Read episode 9 here: http://bit.ly/compulsionsserial
Twelve hours passed.
It would’ve been nice if I had managed to sleep the necessary eight of them the night before.
Heck, I would’ve been satisfied with two hours of sleep last night. At least then I would’ve gotten a break from this misery.
Bullshit. Calum would follow me into my dreams.

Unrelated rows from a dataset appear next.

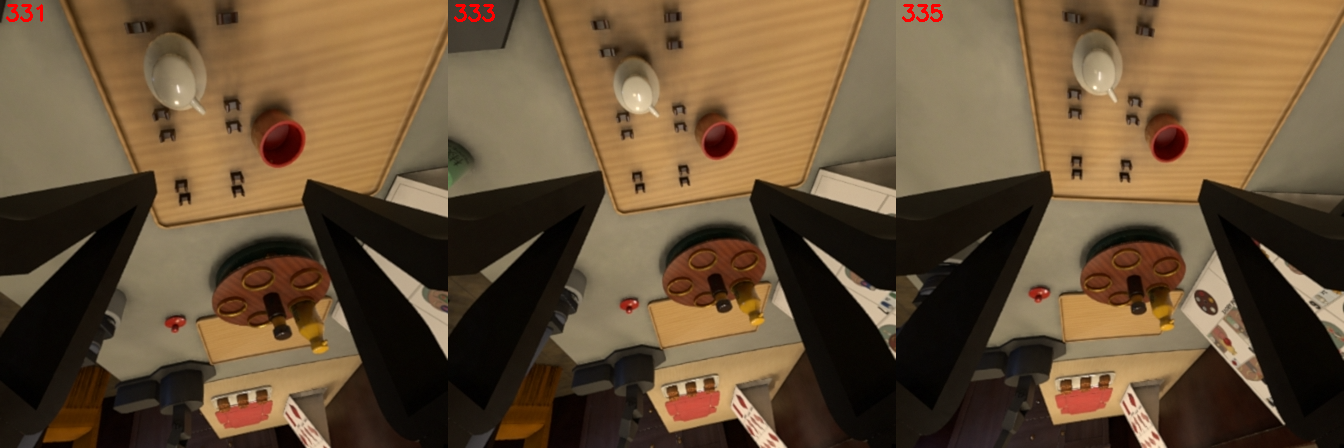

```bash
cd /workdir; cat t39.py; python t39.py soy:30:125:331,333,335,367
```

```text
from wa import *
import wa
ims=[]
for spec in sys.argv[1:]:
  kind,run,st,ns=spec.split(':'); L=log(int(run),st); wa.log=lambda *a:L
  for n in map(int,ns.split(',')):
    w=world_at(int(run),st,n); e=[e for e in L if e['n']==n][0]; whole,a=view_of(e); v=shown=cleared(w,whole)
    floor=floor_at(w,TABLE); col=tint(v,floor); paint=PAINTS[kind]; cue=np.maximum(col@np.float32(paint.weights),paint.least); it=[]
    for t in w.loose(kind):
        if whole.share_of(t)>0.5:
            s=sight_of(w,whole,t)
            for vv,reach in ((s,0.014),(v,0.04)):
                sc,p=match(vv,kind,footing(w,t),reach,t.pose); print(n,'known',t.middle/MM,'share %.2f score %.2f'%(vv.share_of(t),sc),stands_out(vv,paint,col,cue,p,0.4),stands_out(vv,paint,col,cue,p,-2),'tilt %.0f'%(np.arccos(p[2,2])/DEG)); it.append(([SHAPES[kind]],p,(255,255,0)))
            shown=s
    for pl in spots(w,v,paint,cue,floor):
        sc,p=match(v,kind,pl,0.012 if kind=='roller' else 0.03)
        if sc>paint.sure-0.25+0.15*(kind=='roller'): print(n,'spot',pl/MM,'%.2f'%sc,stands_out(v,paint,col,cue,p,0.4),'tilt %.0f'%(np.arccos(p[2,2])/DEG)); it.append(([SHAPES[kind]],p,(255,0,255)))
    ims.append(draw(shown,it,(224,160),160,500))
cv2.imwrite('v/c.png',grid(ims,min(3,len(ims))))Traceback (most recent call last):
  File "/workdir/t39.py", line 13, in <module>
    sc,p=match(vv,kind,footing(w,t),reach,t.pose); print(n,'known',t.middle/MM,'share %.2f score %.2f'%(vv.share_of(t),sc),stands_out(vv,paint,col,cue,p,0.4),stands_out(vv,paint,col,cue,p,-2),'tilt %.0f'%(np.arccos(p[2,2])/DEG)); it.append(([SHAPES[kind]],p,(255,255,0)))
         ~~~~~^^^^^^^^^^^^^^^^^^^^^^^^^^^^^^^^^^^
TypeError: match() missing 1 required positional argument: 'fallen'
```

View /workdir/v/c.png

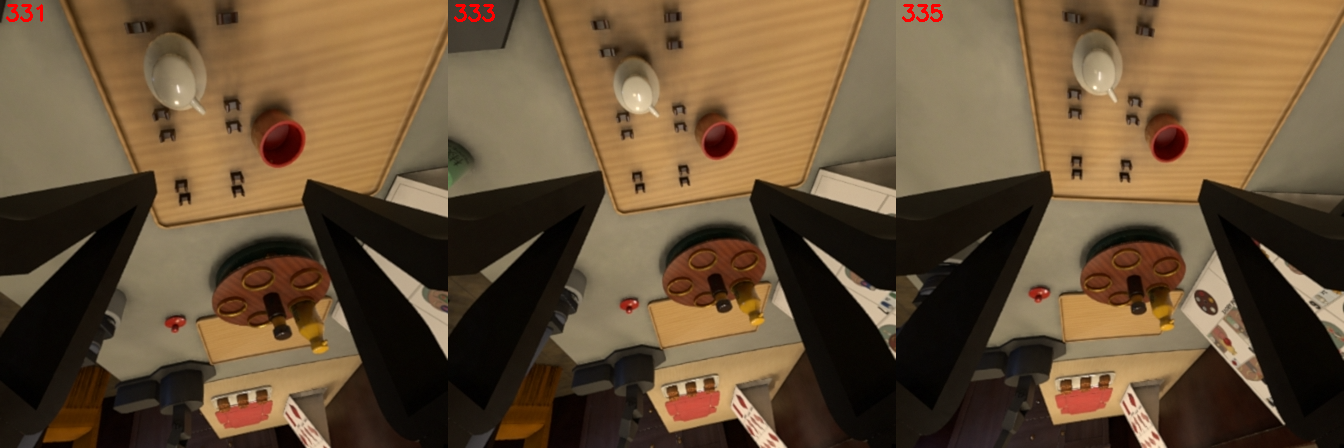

He’d done it before.
How could you miss someone so much, less than a full day since you last saw them?
Probably because you aren’t going to see him again anytime soon. If at all.
Because I was a freak.
Because I left him.
Because I couldn’t handle the mere thought of him still having feelings for his ex-fiancé.
You don't have feelings for anyone but him. It’s only fair to expect the same in return.
Very true. I’d adored Corey more than the air I breathed—those feelings were long, long gone, incinerated as they deserved to be.
But it’d been almost four years since the day I’d found him eating out Caroline. More than enough time to push that little bastard out of my system.
It’d been just four months for Calum. It was only human for him to still foster something for Diane.
The mad urge to seek him out and offer to wait for him choked me. As if I wasn’t aware how pathetic I’d become for him.
One: waiting for him is what a woman in love did. A pitiful one at that. I’d be damned if I was going to go as far as stating that I was in love with him. I was a single breath away from collapsing, admitting a truth I wasn’t ready to deal with, and after last night, there was no point.
He’d probably never want to see me again.
Two: some emotions never went away. There was no guarantee that he would ever be emotionally available enough to love me the way I needed.
Yes, I did need love—a hell of a lot of it, actually. The reason I didn't want to be in a relationship was because I didn't believe that type of love existed out there.
Irrevocable. Unconditional. Emotionally and physically faithful to me no matter what.
I refused to settle for less. Never again.
Now, Calum and I were over because of what I needed.
So why did I keep checking my phone every three seconds?